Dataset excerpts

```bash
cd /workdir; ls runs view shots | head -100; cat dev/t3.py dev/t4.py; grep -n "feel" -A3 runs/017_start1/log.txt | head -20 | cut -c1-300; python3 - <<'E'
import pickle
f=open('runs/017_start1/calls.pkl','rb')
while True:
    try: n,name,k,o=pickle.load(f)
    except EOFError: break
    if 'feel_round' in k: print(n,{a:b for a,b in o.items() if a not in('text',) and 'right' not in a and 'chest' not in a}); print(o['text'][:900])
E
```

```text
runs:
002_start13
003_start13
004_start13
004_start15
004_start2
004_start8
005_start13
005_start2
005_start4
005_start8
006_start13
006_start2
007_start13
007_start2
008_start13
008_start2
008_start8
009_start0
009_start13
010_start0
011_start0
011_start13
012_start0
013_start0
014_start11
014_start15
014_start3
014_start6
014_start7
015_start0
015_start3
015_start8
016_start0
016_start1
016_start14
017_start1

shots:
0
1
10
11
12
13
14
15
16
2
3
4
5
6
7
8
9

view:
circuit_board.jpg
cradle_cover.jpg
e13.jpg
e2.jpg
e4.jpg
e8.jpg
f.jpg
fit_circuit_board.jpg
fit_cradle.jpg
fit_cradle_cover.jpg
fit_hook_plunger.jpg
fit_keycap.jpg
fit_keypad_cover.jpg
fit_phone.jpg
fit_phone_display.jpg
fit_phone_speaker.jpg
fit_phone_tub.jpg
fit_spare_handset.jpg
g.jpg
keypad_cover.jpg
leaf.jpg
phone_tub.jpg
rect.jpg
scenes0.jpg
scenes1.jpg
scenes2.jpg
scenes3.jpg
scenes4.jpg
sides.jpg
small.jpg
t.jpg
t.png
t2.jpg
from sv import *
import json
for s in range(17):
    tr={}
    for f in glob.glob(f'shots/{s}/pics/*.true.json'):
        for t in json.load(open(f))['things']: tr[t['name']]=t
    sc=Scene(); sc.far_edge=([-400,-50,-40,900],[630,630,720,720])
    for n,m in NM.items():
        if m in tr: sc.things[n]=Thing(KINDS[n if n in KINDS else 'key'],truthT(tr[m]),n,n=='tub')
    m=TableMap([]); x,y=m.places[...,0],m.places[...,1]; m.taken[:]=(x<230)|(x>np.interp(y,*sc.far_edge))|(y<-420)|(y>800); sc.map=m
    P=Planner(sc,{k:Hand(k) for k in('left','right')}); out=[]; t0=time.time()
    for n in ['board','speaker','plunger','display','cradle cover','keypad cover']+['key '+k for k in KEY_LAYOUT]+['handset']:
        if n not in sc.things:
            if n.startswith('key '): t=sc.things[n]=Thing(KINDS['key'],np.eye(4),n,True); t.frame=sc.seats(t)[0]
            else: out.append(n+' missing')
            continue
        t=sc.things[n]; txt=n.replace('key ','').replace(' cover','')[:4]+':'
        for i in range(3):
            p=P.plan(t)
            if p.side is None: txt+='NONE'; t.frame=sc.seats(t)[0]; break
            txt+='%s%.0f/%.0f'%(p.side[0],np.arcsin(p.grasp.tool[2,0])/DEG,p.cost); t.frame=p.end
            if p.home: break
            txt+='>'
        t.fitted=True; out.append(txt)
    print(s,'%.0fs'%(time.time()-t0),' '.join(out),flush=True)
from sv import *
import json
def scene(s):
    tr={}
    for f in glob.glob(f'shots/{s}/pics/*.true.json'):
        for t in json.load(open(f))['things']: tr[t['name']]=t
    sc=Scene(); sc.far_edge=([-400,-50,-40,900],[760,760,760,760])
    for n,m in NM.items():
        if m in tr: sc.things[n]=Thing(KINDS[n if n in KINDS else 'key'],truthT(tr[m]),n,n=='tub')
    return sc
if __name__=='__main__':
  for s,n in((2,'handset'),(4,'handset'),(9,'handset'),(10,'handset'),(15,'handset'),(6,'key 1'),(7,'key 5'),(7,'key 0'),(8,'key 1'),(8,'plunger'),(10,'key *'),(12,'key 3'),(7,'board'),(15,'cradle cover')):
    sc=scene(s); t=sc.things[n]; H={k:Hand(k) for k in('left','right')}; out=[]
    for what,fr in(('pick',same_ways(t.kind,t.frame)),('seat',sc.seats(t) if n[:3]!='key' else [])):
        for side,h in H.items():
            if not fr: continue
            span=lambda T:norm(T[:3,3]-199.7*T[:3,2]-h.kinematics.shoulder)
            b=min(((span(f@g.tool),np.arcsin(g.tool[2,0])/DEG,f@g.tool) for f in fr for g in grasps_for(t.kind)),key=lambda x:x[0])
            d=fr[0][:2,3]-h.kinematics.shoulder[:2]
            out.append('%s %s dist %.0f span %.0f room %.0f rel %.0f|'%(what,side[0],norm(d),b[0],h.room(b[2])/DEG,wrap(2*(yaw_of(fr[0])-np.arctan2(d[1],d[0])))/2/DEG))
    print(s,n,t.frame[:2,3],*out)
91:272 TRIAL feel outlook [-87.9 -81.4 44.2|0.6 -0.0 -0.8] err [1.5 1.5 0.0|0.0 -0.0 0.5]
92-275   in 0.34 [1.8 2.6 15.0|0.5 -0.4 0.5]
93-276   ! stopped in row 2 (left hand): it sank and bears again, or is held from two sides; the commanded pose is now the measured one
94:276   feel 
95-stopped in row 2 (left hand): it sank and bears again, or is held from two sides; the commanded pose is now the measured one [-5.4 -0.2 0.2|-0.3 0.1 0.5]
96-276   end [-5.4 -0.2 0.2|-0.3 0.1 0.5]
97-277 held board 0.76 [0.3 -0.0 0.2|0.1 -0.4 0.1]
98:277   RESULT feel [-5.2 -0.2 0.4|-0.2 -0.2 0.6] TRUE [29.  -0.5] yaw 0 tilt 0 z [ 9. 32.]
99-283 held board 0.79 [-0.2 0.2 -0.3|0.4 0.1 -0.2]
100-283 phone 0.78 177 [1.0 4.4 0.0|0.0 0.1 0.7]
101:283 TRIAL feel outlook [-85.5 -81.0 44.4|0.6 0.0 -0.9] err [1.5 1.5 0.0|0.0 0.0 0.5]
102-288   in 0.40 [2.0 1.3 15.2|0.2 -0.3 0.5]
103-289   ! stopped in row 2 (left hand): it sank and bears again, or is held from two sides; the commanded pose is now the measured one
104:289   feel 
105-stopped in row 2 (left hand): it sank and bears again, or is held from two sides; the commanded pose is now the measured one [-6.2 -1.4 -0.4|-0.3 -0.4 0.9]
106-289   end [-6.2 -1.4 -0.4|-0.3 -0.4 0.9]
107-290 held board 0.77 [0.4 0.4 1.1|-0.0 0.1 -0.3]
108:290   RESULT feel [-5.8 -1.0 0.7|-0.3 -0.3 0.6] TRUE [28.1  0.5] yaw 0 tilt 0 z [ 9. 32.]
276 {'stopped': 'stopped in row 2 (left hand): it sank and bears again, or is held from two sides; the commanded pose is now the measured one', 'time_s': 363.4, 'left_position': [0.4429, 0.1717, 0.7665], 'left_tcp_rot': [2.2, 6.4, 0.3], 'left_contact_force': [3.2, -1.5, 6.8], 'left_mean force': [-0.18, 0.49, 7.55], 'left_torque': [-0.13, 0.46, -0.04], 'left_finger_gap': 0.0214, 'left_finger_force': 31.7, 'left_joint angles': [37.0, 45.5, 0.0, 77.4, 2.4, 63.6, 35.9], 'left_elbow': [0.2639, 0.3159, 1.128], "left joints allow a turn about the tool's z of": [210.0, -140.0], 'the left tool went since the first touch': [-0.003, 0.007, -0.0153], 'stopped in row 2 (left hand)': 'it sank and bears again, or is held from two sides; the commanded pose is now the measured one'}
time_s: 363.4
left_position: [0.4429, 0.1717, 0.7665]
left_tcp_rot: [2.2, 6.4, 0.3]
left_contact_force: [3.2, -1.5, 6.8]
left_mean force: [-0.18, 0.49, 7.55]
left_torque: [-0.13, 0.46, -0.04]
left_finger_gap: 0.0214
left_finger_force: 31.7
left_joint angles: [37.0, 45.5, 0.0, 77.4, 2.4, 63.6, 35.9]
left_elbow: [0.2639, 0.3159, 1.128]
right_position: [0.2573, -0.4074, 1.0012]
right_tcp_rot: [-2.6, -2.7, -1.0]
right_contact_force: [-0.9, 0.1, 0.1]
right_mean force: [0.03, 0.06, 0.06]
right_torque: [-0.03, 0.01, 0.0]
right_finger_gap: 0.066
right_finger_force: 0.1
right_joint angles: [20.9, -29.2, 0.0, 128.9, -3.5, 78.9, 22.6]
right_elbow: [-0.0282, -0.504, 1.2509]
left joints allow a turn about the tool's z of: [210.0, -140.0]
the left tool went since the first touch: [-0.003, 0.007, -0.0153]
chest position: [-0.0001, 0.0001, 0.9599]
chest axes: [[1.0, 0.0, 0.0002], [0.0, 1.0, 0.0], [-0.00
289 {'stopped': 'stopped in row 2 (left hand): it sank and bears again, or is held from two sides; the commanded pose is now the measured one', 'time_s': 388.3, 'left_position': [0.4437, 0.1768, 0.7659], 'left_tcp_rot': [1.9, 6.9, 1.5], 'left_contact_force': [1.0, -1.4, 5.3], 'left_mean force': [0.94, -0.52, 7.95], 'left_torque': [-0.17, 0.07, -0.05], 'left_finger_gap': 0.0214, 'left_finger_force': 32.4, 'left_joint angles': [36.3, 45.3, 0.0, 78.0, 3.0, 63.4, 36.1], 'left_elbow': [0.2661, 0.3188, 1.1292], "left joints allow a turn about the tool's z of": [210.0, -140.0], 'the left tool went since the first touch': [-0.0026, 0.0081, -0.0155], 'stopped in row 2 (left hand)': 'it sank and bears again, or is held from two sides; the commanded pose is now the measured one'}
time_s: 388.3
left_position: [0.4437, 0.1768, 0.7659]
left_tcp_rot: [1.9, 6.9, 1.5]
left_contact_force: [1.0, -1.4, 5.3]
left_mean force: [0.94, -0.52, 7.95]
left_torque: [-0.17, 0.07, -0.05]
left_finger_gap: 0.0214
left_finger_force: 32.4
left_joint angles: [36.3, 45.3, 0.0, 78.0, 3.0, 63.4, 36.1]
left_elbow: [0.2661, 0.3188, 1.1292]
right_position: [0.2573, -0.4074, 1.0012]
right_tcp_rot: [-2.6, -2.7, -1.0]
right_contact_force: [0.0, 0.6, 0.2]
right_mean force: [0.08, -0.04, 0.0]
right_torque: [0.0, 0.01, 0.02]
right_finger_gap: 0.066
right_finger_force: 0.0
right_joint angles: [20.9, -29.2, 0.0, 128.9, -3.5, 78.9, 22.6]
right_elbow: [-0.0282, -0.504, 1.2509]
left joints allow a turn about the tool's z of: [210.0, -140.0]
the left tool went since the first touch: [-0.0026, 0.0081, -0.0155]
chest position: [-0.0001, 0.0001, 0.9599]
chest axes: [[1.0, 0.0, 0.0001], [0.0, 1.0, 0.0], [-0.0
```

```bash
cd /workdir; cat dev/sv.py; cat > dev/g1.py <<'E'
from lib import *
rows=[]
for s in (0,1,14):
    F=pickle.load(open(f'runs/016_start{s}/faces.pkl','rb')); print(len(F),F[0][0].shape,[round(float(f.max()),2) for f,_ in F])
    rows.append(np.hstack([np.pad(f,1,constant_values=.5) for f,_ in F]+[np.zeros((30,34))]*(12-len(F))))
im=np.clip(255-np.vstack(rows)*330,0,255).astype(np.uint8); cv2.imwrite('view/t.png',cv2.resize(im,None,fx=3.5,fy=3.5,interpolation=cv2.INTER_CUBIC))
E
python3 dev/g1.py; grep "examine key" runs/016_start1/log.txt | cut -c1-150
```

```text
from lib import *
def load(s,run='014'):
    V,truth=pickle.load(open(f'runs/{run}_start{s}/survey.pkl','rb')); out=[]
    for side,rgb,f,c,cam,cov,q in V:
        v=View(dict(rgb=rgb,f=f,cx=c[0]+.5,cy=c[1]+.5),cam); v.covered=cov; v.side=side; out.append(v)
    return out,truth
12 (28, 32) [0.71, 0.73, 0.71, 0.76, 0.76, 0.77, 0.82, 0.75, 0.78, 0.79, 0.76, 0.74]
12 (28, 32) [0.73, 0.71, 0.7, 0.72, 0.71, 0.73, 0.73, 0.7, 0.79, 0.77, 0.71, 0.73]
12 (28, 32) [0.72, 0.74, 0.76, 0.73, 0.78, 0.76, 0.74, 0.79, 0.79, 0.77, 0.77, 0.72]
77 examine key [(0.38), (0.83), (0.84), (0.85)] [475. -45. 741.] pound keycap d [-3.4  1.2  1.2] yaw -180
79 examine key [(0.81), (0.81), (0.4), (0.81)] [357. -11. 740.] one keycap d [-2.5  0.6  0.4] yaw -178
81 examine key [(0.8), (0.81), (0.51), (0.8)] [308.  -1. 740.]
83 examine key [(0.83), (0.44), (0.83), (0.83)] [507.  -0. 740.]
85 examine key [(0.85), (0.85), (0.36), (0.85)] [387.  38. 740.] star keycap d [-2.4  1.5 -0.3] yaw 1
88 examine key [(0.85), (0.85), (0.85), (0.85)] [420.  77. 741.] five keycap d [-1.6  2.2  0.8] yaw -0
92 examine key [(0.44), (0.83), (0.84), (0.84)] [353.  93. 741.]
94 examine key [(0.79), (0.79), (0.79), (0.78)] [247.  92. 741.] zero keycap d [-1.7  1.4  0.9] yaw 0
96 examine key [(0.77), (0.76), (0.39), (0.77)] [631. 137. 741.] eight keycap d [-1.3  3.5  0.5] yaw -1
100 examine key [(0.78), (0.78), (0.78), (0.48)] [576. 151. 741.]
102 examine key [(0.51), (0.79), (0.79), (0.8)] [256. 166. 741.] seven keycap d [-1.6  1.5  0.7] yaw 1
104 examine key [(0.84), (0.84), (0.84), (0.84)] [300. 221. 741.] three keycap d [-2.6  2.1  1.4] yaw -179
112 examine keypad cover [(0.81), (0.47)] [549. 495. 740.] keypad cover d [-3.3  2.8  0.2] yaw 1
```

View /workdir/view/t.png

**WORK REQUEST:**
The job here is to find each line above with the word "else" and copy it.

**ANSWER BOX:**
        if m in tr: sc.things[n]=Thing(KINDS[n if n in KINDS else 'key'],truthT(tr[m]),n,n=='tub')
            else: out.append(n+' missing')
        if m in tr: sc.things[n]=Thing(KINDS[n if n in KINDS else 'key'],truthT(tr[m]),n,n=='tub')
    for what,fr in(('pick',same_ways(t.kind,t.frame)),('seat',sc.seats(t) if n[:3]!='key' else [])):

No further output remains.